Judge Peter Reyes Jr. raised concerns about the amount of time that has passed since data was first compiled for the first certificate of need, wondering whether the numbers Enbridge provided in 2016 were still good five years later. 

“Why didn’t the commission err by not updating its certificate of need, and instead relying on what looks like very stale data now," he asked.

Brusven said that was out of the scope of the review the court requested on the first round. “This is an administrative action. There’s always some lag between the record development and the final decision,” she said. “If every new piece of evidence or every new inference required us to start over we’d never get through this analysis.” 

In addition to the demand-calculation question, the court delved into whether Enbridge had adequately complied with an earlier order requiring the energy company to more closely examine the impact of a potential spill on Lake Superior and its watershed. The PUC re-approved the company’s permits after it provided modeling data from Little Otter Creek, a small tributary near the city of Cloquet, 20 miles west of Duluth. 

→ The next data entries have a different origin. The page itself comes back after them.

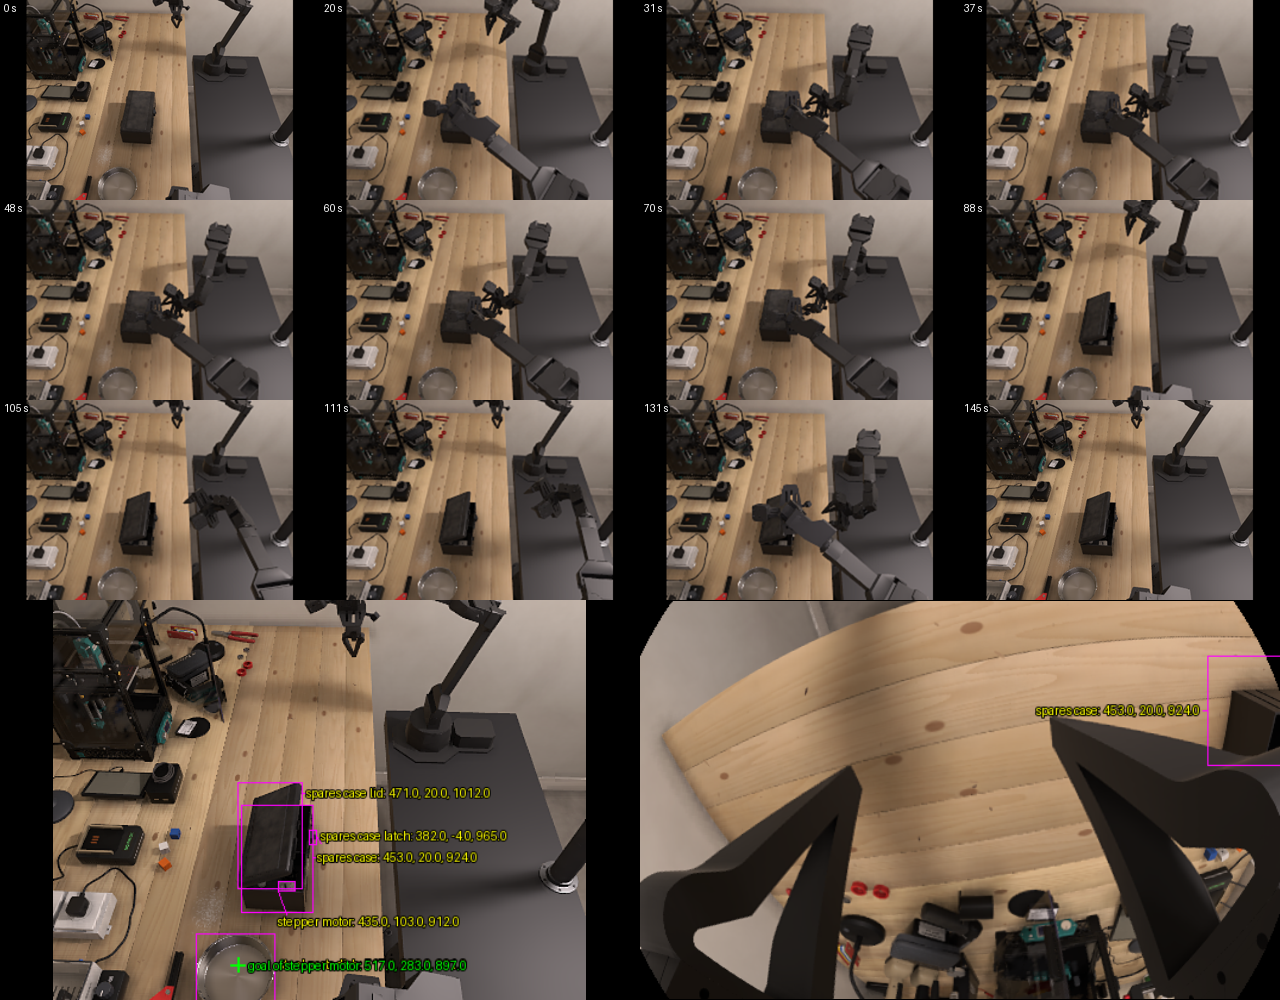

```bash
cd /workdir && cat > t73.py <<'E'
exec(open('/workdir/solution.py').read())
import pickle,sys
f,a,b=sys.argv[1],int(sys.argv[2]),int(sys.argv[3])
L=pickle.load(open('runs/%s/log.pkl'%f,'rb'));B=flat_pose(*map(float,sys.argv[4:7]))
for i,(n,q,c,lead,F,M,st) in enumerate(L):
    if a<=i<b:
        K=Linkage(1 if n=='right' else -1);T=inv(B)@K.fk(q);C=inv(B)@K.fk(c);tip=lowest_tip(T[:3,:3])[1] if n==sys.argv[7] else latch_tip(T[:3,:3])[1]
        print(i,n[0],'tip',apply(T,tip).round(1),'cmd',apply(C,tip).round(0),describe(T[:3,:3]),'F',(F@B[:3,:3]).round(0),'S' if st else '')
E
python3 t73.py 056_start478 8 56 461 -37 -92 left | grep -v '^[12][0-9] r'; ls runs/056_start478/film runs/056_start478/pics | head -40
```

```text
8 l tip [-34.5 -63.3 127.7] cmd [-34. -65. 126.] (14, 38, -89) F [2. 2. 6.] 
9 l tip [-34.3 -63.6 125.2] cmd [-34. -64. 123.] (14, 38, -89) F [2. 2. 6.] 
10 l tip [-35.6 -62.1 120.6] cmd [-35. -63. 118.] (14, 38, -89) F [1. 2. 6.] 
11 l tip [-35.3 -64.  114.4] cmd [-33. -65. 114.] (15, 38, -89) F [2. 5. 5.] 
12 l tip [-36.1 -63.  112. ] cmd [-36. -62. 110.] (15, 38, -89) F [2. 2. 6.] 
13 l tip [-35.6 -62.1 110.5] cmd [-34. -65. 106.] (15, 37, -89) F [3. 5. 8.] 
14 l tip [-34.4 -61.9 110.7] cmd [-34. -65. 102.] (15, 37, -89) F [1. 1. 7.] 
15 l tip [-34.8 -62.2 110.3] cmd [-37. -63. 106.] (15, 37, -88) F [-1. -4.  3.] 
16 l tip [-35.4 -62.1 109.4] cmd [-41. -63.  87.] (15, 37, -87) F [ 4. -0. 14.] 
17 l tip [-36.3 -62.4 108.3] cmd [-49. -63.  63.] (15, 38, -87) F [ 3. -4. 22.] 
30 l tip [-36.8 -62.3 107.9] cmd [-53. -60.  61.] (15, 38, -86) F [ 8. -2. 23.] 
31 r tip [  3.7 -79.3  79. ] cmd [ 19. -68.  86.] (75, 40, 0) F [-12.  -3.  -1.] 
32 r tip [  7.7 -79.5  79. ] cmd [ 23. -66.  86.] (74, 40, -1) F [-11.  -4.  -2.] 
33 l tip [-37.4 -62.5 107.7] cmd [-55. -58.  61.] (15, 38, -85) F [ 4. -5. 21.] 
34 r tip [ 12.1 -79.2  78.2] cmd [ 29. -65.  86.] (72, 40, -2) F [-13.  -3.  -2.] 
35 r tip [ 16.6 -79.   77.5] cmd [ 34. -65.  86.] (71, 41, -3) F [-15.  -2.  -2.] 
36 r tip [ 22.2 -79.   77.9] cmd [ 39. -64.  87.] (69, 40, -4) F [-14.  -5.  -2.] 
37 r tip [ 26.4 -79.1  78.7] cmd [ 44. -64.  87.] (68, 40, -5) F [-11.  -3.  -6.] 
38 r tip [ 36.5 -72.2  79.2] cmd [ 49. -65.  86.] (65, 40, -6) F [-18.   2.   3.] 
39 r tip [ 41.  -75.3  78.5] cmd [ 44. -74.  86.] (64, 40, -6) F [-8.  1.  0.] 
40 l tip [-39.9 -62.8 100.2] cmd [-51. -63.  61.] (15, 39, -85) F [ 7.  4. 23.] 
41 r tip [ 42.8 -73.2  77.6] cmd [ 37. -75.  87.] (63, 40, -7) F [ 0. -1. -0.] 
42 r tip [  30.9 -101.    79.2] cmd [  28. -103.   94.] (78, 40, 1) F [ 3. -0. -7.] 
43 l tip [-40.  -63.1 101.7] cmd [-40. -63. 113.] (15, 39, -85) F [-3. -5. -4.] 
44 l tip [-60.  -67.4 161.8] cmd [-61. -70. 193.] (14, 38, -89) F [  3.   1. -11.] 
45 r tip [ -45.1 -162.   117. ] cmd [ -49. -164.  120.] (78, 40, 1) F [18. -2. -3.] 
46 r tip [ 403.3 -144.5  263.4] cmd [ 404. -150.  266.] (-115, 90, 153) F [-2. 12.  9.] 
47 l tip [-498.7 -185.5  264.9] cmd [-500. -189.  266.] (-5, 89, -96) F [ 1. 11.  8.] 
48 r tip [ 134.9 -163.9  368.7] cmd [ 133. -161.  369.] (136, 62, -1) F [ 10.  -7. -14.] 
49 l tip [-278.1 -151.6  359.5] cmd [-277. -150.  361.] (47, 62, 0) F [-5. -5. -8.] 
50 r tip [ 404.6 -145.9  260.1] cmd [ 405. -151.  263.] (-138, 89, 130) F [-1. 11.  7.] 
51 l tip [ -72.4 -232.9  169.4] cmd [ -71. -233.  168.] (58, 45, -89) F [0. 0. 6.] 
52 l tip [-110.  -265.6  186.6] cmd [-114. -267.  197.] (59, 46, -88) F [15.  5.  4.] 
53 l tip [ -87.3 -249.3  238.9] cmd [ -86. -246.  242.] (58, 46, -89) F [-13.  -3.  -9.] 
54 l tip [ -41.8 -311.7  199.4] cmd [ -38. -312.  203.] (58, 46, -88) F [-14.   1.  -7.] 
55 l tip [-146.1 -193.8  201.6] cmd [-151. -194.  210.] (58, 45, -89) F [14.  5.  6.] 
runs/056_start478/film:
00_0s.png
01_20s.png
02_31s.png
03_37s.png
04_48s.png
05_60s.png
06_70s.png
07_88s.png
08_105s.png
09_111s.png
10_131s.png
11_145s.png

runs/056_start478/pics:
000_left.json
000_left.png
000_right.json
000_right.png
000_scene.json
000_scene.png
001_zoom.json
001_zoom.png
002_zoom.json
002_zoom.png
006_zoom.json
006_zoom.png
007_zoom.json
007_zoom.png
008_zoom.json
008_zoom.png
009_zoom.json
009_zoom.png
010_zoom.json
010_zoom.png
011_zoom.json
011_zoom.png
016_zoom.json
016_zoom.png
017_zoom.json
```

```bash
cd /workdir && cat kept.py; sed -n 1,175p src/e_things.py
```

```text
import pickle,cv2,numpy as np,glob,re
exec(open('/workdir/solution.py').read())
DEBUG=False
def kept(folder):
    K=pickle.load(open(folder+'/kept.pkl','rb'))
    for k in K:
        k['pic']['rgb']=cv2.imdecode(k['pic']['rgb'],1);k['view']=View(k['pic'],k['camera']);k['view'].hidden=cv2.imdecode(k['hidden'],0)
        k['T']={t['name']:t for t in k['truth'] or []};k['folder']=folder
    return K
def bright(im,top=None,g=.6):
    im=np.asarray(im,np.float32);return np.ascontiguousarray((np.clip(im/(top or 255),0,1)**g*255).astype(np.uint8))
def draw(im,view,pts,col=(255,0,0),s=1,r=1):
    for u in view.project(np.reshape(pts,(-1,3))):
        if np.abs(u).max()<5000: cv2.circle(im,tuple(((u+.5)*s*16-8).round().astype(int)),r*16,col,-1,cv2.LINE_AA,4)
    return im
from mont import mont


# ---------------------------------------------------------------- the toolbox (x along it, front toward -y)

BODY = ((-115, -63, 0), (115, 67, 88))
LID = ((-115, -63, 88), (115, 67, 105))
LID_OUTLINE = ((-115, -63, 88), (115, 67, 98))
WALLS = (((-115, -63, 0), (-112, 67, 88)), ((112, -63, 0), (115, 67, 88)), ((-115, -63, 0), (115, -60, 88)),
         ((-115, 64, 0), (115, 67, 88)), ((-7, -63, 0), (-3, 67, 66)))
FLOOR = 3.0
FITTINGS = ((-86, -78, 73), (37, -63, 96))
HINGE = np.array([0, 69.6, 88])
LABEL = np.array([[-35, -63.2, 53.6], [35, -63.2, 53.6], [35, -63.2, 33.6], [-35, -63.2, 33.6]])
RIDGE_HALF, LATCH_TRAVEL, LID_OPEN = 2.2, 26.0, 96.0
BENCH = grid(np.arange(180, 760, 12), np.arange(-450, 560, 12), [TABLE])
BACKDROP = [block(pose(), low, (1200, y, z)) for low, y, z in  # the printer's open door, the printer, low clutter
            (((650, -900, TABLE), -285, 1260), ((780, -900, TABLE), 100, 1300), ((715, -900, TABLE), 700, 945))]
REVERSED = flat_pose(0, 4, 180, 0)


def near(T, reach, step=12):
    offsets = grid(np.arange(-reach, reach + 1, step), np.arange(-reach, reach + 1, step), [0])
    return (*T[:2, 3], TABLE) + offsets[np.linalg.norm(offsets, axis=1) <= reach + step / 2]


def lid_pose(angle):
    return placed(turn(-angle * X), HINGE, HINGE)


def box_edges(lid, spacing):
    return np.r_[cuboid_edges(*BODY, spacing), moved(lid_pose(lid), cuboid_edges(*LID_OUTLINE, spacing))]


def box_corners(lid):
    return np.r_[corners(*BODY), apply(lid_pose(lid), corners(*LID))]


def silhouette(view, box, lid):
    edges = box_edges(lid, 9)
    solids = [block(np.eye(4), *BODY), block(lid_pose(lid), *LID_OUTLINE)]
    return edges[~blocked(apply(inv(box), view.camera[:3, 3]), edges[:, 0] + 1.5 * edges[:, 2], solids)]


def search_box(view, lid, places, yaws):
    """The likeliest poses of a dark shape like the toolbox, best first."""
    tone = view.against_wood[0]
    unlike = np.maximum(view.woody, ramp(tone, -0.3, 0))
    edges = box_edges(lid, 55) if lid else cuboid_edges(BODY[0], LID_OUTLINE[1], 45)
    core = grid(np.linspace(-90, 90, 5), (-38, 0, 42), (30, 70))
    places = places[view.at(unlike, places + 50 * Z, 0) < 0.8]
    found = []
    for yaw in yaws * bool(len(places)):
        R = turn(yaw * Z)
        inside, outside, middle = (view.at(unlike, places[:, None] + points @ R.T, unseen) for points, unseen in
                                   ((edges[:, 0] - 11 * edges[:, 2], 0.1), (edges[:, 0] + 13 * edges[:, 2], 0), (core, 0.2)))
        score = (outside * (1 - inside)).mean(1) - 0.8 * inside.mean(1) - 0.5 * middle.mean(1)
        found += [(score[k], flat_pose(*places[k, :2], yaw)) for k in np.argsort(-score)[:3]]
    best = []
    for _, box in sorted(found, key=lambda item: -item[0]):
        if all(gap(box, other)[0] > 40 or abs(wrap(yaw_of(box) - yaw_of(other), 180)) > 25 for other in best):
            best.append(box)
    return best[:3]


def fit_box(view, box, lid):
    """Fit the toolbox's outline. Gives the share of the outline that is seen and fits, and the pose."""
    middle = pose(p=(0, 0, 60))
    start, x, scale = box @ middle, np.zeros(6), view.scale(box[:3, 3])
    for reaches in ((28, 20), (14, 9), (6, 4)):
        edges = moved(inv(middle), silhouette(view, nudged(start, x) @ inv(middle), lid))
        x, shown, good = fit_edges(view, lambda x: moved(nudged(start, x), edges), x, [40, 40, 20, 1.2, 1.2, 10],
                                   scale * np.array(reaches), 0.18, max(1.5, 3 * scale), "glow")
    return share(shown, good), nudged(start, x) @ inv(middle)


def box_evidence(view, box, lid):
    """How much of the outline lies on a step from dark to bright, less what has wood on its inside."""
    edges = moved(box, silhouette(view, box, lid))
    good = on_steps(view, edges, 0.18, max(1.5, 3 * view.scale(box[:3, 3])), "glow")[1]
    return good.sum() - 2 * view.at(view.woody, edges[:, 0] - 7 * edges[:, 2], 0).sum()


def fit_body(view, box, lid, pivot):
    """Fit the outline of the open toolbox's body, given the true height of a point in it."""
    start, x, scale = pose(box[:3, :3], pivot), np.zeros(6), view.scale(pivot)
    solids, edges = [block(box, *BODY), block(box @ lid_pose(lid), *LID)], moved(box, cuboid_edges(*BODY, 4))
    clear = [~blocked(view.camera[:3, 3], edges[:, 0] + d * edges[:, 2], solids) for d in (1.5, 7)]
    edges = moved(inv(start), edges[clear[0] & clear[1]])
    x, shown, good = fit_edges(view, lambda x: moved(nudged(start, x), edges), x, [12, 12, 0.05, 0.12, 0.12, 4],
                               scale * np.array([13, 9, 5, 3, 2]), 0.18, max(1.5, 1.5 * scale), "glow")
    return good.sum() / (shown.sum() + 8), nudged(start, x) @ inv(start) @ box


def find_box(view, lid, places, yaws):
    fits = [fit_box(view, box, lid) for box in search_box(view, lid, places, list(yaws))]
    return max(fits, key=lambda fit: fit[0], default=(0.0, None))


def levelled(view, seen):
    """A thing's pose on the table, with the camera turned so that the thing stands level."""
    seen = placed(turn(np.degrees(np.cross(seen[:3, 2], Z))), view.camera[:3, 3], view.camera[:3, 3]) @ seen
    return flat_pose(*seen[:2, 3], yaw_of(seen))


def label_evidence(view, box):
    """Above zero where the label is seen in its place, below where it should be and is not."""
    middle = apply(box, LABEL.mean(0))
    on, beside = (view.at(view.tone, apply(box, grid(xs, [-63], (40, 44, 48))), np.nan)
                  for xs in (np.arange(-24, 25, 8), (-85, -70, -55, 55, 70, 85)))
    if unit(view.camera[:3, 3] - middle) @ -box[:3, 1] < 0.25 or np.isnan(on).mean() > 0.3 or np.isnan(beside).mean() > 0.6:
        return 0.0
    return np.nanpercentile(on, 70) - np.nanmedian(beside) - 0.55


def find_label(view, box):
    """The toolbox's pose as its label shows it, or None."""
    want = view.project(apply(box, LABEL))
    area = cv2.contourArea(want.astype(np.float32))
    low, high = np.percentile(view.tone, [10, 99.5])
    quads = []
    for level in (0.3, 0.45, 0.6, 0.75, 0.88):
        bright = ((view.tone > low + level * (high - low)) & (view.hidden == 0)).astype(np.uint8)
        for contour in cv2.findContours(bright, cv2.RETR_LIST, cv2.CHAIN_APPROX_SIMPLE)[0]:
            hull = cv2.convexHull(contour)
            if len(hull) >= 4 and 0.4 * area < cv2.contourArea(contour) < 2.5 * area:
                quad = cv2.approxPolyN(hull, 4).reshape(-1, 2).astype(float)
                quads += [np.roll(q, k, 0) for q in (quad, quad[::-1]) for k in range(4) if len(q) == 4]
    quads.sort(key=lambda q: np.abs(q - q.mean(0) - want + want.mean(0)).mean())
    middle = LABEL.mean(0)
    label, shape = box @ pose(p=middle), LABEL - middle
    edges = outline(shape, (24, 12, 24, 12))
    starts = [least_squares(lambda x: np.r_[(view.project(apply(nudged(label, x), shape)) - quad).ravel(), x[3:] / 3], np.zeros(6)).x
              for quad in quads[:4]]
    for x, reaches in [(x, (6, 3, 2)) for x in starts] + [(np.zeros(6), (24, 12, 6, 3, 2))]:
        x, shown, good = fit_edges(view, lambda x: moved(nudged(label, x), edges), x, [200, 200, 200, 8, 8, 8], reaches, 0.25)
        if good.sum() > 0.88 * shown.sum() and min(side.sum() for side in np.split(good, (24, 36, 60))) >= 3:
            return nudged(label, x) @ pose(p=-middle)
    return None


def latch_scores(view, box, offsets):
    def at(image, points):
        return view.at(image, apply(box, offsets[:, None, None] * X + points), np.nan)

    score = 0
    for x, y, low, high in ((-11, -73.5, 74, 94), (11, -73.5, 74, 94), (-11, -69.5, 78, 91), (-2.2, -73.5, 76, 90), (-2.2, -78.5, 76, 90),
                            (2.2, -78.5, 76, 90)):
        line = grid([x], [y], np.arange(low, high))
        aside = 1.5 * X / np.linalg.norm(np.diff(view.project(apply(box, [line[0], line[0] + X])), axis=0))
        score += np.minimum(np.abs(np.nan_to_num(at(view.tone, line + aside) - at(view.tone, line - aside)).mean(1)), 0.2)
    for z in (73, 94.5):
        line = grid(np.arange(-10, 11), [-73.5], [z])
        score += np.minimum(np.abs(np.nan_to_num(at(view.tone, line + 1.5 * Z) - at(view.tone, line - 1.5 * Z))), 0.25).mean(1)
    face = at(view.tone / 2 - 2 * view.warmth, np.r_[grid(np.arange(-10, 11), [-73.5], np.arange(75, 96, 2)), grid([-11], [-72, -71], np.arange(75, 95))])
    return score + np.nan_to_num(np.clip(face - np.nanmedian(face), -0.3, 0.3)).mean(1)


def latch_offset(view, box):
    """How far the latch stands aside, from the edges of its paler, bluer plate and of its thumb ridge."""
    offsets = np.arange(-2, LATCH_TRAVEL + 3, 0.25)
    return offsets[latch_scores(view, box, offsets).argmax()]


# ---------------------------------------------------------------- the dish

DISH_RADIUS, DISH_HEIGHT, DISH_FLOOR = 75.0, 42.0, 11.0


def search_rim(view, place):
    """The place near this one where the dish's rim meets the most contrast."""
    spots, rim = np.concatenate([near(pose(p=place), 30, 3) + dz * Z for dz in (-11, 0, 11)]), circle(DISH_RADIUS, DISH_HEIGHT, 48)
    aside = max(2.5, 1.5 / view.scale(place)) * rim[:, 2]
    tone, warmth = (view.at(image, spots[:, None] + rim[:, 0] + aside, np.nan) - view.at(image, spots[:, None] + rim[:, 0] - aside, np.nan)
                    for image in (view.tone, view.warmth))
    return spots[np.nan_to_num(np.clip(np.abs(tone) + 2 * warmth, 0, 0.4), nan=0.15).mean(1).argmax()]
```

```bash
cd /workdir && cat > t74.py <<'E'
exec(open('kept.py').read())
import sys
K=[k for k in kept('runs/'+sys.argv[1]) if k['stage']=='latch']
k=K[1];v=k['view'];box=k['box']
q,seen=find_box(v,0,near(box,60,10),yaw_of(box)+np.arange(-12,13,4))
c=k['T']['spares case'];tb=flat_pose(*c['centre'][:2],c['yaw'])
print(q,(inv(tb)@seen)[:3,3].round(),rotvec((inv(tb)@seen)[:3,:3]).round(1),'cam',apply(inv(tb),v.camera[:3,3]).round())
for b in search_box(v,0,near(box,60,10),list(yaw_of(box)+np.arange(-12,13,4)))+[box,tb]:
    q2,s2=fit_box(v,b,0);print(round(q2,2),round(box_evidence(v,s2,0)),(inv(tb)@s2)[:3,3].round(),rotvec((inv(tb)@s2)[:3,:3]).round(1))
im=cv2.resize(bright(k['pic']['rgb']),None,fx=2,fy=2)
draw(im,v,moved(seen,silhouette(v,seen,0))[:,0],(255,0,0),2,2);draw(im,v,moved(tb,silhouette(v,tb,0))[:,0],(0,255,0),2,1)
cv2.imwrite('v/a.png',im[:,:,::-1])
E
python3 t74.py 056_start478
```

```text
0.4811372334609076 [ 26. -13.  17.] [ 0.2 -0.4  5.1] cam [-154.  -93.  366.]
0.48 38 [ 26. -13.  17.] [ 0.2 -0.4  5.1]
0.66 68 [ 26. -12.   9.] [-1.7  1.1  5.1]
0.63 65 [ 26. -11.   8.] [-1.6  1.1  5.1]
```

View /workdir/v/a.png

“This court directed the commission to evaluate the impacts of a spill on Lake Superior and its watershed,” attorney David Zoll, representing the Mille Lacs Band of Ojibwe, said. “The commission took that directive, and decided that it could fulfill it by evaluating any point in the watershed.”

The evaluation of a potential spill at Little Otter Creek, Zoll argued, was inadequate to demonstrate the impacts of a worst-case-scenario spill from the pipeline. 

Jesson prodded at that argument. “It wasn’t like they chose a place that was impossible for the oil to reach the lake,” she said. 

“They needed to choose a location that was most likely for the oil to reach the lake,” Zoll replied. 

Enbridge spokeswoman Juli Kellner said in a statement that the permitting process had been fair and transparent and that the Line 3 replacement would be an environmental improvement on its predecessor.

“The replacement of Line 3 is an essential maintenance and safety project that enhances environmental protections,” she said. “It also is creating significant economic benefits for Minnesota counties, small businesses, Native American communities, and union members including 5,200 construction jobs, millions of dollars in local spending and tax revenues at a time when the state needs it most.”

Construction of Line 3 in North Dakota and Wisconsin is already complete, and construction began in Minnesota in December after receiving critical permits in November. Activists have kept up a steady opposition to the pipeline over the past several months, camping out in the path of the pipeline and working to delay it as much as possible.